Disk encryption
I recently setup a Samba share on a Raspberry Pi on my home network. As part of that, I used a 5 TB Western Digital My Passport Ultra as the storage layer. I wanted to encrypt it since it’s going to store a lot of personal content. That way, I won’t have to worry about leaking any of that data if I lost the disk.
The following post lists down the Linux commands I used to turn on that encryption. And while I tried this on a Raspberry Pi, the commands are generic and should work on any Linux system.
Note: While you can use LUKS to also encrypt the Raspberry Pi’s boot encryption, I haven’t tried that myself.
One-time setup #
New hard drive #
sudo modprobe dm-crypt sha256
# Supply a strong password for the following.
# See note below before using `/dev/sda1`.
sudo cryptsetup --verify-passphrase luksFormat /dev/sda1
sudo cryptsetup luksOpen /dev/sda1 cryptdrive
# I used ext4 format (as opposed to NTFS or FAT) as that works better on Linux.
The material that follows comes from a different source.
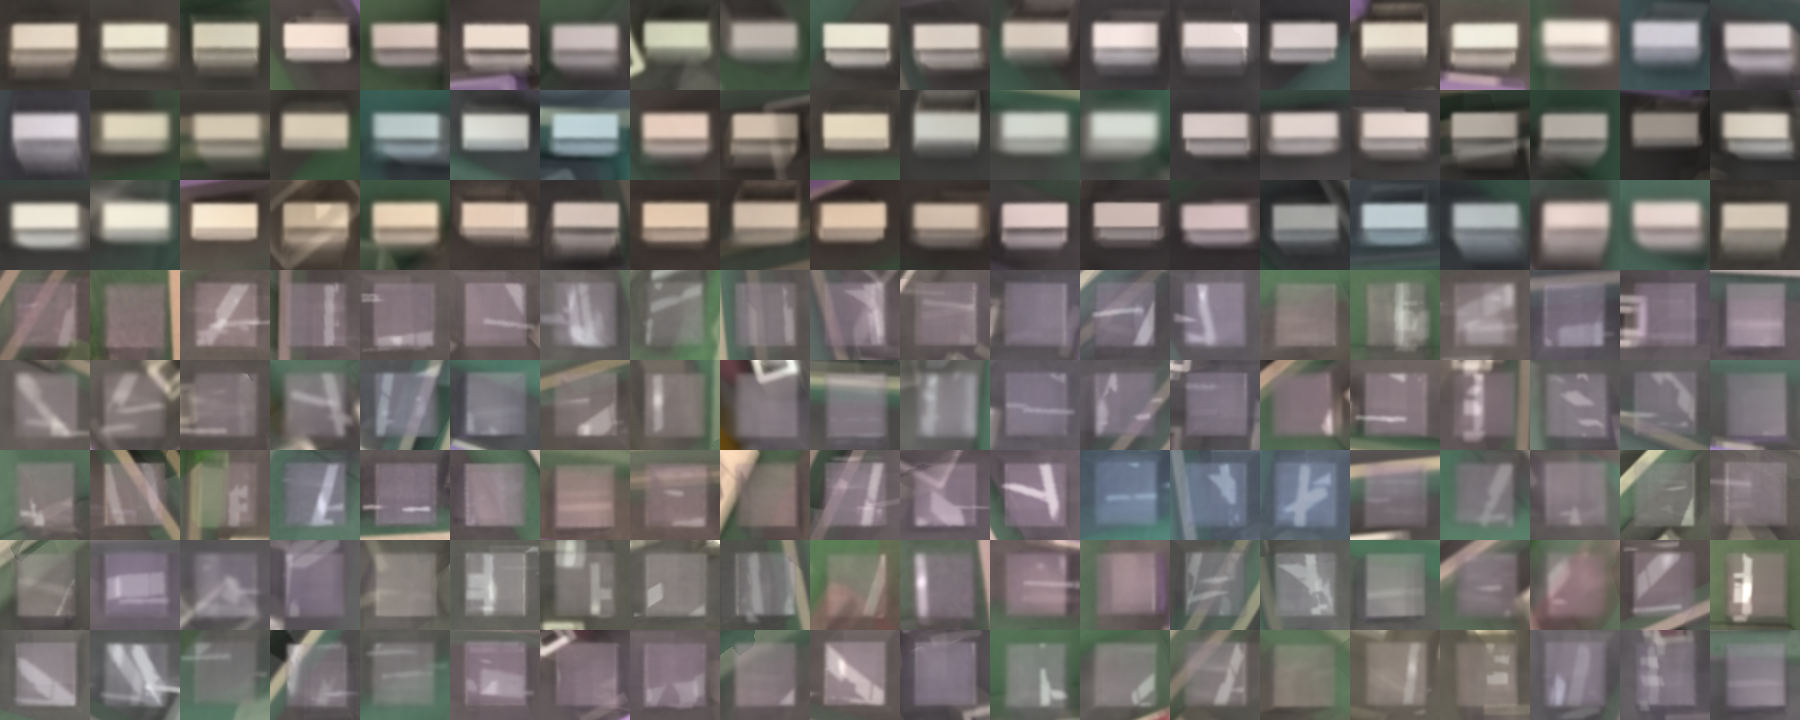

sudo mkfs -t ext4 -m 1 /dev/mapper/cryptdrive
sudo mkdir /media/unencrypted_drive
sudo mount /dev/mapper/cryptdrive /media/unencrypted_drive/
# Change to a non-root owner.
sudo chown pi:pi /media/unencrypted_drive/
Old encrypted hard drive on a new computer #
sudo modprobe dm-crypt sha256
# See note below before using `/dev/sda1`.
sudo cryptsetup luksOpen /dev/sda1 cryptdrive
sudo mkdir /media/unencrypted_drive
sudo mount /dev/mapper/cryptdrive /media/unencrypted_drive/
Note #
- Check the following before using
/dev/sda1
: Runlsblk
. If you see the hard drive at/dev/sdb1
or something (instead of/dev/sda1
), try rebooting once and check again. - Defaults for
luksFormat
are listed here and are good enough. - Device should be unmounted before running this.
This is how it should look now:
pi@raspberrypi:~ $ lsblk
NAME MAJ:MIN RM SIZE RO TYPE MOUNTPOINT
sda 8:0 0 14.9G 0 disk
└─sda1 8:1 0 14.9G 0 part
└─cryptdrive 254:0 0 14.9G 0 crypt /media/unencrypted_drive
Auto-mount using a keyfile #
The following will ensure that the encrypted partition is unlocked and auto-mounted on system startup.
# For a drive setup by Openmediavault, only the first 4 lines are needed. Also, replace "/dev/sda1" with something like "/dev/disk/by-uuid/xxx" where
# you'll find the right value of "xxx" by doing: "ls -alh /dev/disk/by-uuid/"
sudo dd if=/dev/urandom of=/home/pi/cryptsetup.keyfile bs=1024 count=4
sudo chmod 400 /home/pi/cryptsetup.keyfile
sudo cryptsetup luksAddKey /dev/sda1 /home/pi/cryptsetup.keyfile
echo "cryptdrive /dev/sda1 /home/pi/cryptsetup.keyfile luks" | sudo tee -a /etc/crypttab
# The following should work even if the disk is absent at boot time but I haven't tested that yet.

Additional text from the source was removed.